Ambiente Seguro

Requisitos para estar en Orden:

  1. Formas para la Investigación Criminal 
  2. El Entrenamiento En Línea Obligatorio para un Ambiente Seguro (Protegiendo a los Vulnerables) – Favor de hacer clic en “Español” en la parte superior derecha de la página.
  3. Códigos de Conducta
  4. Confirmación de recibido

La Conferencia Episcopal Católica de los Estados Unidos el Estatuto para la Protección de Niños y Jóvenes en junio del 2002, el cual trata sobre los alegatos de abuso sexual a menores por parte de clérigos Católicos.

Este Estatuto llevó a la creación de la Oficina de Ambiente Seguro en la Diócesis de Owensboro.
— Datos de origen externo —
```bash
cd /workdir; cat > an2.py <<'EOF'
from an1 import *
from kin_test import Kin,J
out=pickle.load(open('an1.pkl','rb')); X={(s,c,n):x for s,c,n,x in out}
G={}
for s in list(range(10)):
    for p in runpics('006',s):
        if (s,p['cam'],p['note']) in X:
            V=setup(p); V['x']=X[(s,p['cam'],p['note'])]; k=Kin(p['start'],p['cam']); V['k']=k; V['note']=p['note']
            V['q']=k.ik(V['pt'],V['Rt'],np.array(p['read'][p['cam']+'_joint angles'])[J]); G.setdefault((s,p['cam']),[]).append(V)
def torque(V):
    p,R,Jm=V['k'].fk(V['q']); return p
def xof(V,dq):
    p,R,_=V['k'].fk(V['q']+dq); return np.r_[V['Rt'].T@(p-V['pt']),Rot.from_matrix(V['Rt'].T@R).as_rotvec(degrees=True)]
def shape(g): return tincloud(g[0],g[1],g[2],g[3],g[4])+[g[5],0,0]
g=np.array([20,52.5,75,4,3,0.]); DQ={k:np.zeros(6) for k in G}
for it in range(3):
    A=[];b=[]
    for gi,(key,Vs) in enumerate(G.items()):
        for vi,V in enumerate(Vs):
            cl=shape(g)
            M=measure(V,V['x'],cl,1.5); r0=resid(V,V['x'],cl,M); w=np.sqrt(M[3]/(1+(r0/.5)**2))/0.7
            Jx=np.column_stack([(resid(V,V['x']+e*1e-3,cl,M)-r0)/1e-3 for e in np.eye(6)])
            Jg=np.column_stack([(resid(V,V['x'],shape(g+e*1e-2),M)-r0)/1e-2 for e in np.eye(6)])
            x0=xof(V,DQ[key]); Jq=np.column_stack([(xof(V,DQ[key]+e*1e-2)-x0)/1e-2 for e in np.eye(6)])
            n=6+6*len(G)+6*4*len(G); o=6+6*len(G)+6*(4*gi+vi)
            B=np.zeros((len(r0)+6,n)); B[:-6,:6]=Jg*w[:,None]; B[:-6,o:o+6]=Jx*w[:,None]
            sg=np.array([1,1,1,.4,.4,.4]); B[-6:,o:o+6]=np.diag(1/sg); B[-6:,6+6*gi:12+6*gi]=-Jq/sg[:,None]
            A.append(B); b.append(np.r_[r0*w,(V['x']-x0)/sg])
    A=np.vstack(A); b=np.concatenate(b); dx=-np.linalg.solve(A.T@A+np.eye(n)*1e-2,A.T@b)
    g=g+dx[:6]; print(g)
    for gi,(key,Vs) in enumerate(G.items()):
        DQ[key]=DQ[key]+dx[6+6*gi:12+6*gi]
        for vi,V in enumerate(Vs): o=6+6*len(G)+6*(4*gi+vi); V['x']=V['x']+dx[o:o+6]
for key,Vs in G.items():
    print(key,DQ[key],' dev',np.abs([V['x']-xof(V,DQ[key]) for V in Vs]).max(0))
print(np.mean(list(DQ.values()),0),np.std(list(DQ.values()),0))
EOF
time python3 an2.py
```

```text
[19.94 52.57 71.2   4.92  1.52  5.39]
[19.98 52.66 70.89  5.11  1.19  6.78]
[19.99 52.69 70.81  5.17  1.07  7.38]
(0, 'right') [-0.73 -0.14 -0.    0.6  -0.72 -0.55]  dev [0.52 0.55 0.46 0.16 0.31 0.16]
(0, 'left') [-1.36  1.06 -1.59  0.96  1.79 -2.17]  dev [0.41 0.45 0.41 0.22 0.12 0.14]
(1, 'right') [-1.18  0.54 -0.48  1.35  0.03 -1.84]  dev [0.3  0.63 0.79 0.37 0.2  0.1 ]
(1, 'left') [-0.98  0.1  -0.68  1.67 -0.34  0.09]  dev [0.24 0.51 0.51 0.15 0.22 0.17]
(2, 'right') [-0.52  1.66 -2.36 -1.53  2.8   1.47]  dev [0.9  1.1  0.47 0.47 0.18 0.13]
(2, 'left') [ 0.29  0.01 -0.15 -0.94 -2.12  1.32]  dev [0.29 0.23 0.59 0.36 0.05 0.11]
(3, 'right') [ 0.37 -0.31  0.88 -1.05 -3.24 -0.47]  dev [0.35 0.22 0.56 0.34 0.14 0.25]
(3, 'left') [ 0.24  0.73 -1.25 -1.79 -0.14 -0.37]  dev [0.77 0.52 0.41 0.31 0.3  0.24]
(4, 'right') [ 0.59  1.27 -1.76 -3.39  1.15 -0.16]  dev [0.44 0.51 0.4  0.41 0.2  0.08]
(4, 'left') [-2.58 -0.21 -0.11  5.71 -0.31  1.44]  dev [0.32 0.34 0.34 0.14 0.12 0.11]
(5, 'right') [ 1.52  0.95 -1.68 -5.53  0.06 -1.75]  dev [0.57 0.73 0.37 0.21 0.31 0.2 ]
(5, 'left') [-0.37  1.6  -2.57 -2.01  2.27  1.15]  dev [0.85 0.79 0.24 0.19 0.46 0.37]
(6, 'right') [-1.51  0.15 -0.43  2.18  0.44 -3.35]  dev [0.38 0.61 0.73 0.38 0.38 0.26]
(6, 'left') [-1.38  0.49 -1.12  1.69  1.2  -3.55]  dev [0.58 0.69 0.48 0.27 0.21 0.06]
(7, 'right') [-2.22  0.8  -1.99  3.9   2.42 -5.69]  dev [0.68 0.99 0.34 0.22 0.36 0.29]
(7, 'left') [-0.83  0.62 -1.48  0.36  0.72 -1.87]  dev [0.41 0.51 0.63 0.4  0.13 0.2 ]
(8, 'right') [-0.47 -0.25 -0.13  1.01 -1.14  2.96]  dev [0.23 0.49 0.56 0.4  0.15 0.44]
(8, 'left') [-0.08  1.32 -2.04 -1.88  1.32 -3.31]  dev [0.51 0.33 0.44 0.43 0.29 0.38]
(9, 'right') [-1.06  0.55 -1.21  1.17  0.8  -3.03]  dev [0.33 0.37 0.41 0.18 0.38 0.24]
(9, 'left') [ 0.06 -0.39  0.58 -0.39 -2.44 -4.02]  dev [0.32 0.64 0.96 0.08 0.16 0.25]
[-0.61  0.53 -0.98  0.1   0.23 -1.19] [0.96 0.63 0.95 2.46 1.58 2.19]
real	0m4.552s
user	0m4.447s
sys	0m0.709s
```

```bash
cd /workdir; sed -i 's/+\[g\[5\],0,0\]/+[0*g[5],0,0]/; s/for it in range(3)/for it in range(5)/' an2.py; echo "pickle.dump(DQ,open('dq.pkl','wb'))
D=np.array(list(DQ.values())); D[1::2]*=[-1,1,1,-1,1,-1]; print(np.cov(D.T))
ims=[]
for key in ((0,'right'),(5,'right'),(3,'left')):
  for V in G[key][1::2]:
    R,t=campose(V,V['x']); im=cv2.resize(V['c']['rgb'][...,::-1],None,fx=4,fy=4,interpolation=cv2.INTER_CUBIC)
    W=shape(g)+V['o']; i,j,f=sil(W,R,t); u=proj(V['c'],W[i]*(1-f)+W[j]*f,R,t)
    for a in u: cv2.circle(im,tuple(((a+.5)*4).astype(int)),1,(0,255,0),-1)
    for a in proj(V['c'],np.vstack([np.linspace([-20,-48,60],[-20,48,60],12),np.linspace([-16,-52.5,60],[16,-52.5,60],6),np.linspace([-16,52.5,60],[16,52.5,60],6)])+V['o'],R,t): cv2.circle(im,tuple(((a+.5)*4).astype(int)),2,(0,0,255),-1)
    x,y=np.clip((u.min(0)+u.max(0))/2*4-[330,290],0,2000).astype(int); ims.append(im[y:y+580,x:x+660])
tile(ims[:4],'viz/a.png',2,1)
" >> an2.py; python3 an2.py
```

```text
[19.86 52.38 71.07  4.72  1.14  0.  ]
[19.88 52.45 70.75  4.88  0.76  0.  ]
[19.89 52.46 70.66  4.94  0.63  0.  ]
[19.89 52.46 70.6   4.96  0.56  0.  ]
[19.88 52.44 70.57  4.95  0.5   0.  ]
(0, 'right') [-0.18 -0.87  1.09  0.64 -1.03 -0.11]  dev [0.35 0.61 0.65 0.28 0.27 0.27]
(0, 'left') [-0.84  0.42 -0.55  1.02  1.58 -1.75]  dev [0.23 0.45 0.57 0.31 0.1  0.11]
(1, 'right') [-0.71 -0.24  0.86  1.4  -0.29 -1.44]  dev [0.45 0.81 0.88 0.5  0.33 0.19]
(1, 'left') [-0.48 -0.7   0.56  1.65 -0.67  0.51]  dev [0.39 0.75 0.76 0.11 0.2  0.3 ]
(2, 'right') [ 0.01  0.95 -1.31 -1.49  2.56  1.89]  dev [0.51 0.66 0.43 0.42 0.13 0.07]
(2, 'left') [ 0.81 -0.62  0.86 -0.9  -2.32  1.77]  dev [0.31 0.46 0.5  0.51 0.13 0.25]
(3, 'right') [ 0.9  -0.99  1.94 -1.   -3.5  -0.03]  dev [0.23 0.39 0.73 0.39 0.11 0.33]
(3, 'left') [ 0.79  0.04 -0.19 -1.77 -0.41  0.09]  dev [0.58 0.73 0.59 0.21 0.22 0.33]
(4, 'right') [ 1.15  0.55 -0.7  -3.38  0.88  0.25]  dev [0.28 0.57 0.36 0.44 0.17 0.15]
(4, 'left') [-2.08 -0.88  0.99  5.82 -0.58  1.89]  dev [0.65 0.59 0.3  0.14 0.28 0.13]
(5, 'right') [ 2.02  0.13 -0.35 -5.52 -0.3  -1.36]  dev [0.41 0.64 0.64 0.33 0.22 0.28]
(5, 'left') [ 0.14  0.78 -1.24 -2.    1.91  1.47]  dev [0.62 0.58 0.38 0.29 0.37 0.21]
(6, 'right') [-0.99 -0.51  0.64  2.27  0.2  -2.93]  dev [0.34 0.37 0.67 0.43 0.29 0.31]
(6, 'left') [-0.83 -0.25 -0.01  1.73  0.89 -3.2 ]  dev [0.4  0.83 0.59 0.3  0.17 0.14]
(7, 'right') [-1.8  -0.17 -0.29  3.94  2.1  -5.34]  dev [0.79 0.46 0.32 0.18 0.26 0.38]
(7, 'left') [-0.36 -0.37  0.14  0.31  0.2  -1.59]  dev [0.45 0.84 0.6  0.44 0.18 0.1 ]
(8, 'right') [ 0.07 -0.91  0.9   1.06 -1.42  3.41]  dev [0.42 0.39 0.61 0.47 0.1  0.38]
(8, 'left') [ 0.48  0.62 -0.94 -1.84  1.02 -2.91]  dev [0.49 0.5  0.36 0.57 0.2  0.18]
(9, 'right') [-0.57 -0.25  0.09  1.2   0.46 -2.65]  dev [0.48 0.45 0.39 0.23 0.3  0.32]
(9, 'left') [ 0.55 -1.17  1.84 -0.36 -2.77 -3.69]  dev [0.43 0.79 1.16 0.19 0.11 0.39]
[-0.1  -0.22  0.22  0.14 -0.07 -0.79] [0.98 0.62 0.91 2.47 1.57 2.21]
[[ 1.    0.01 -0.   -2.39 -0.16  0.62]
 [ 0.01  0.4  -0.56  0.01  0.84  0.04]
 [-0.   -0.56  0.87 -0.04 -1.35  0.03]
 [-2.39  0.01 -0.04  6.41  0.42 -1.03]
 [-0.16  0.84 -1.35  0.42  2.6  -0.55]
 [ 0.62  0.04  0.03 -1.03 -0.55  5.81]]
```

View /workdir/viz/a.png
La Oficina de Ambiente Seguro trabaja para proteger a niños, jóvenes y otros individuos vulnerables que pueden ser confiados al cuidado de nuestras parroquias, escuelas, clases de educación religiosa y otros programas diocesanos.
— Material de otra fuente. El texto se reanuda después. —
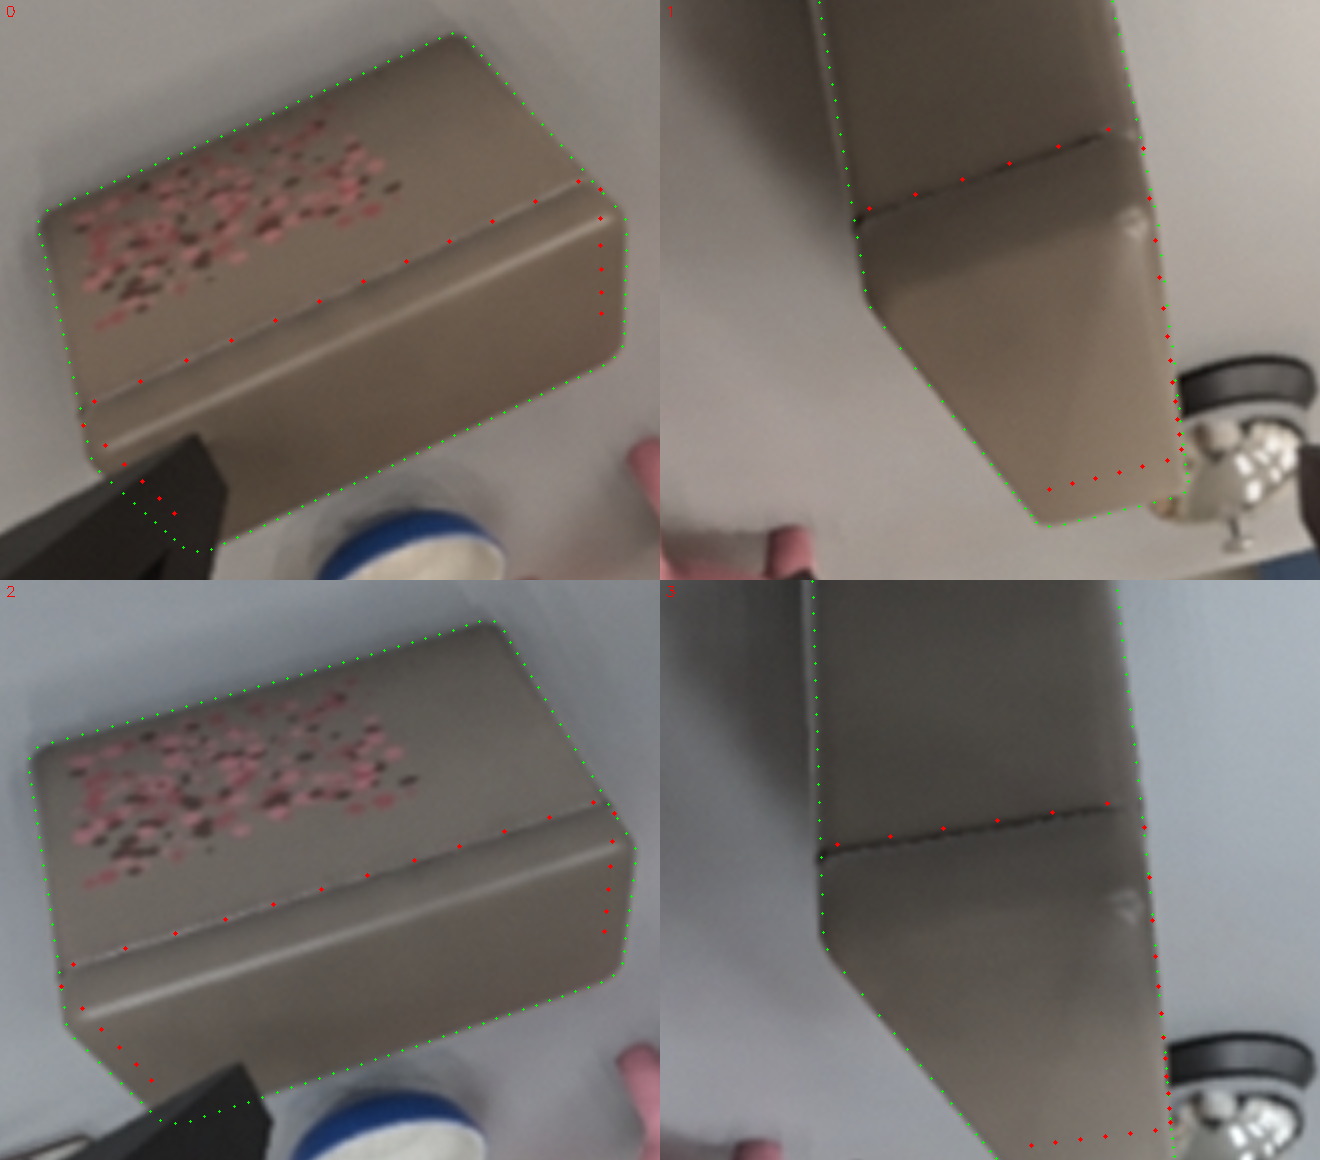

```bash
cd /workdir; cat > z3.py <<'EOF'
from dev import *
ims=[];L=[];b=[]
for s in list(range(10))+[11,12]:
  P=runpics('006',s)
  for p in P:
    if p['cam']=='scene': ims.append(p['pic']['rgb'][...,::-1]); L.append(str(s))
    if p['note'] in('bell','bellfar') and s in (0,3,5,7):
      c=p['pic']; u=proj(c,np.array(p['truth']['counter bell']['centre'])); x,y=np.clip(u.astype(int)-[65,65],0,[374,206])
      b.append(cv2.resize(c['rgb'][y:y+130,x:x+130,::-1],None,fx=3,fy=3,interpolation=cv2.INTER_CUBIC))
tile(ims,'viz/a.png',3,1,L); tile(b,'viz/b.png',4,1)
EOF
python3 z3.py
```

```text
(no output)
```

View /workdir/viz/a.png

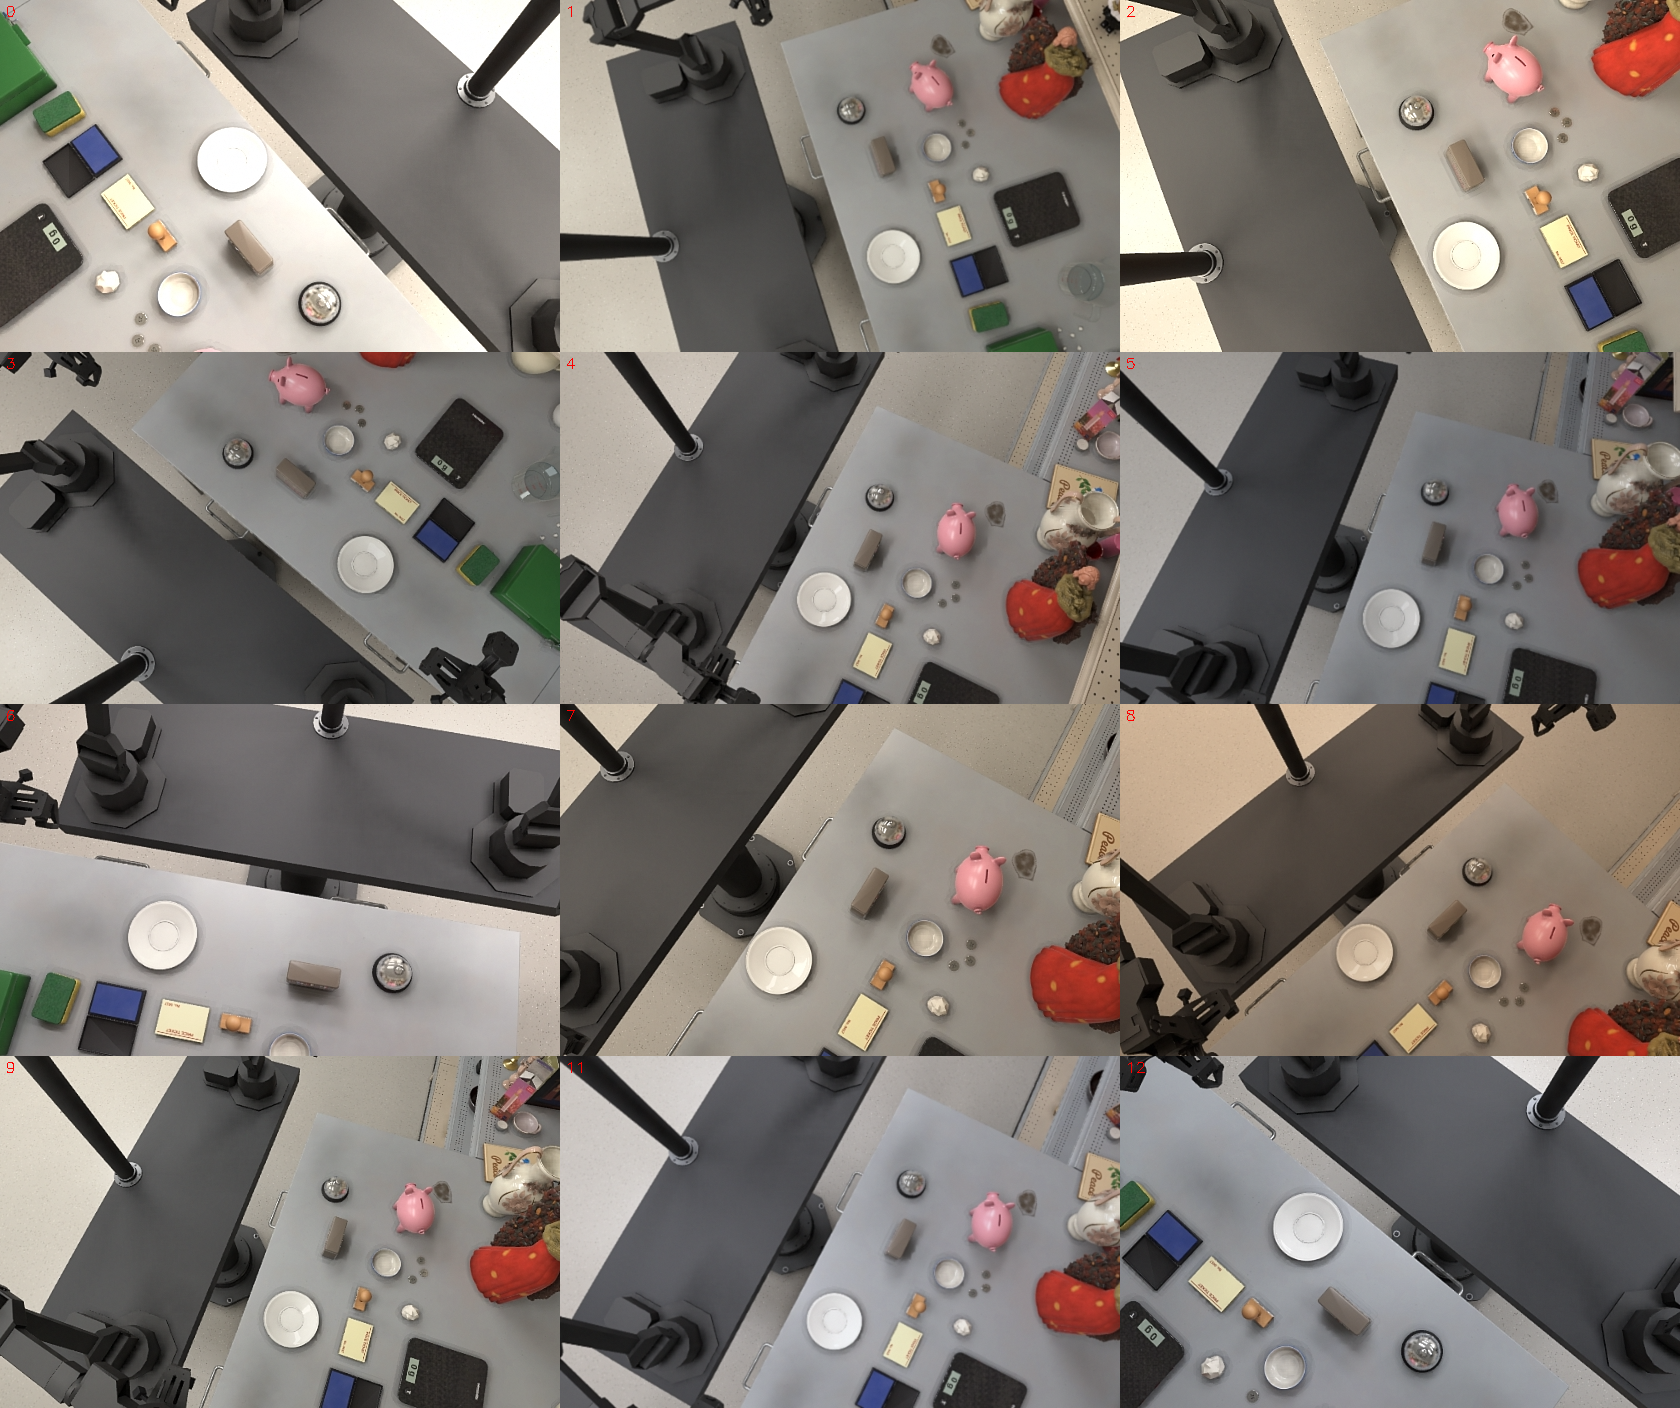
El Estatuto también incluye guías para la reconciliación, sanación, toma de responsabilidad y prevención de casos futuros de abuso.


Los Evangelios de Marcos y de Lucas mencionan la historia en donde Jesús reprime a sus discípulos por no permitir que los niños pequeños se acerquen. Jesús les asegura que el Reino de Su Padre le pertenece a estos pequeños niños.

Nuestro Señor hacía énfasis en la apertura, confianza y ojos maravillados con que los niños ven la vida. Él quería que sus seguidores contemplaran las posibilidades del Reino de Dios para con ellos, con la misma maravilla infantil.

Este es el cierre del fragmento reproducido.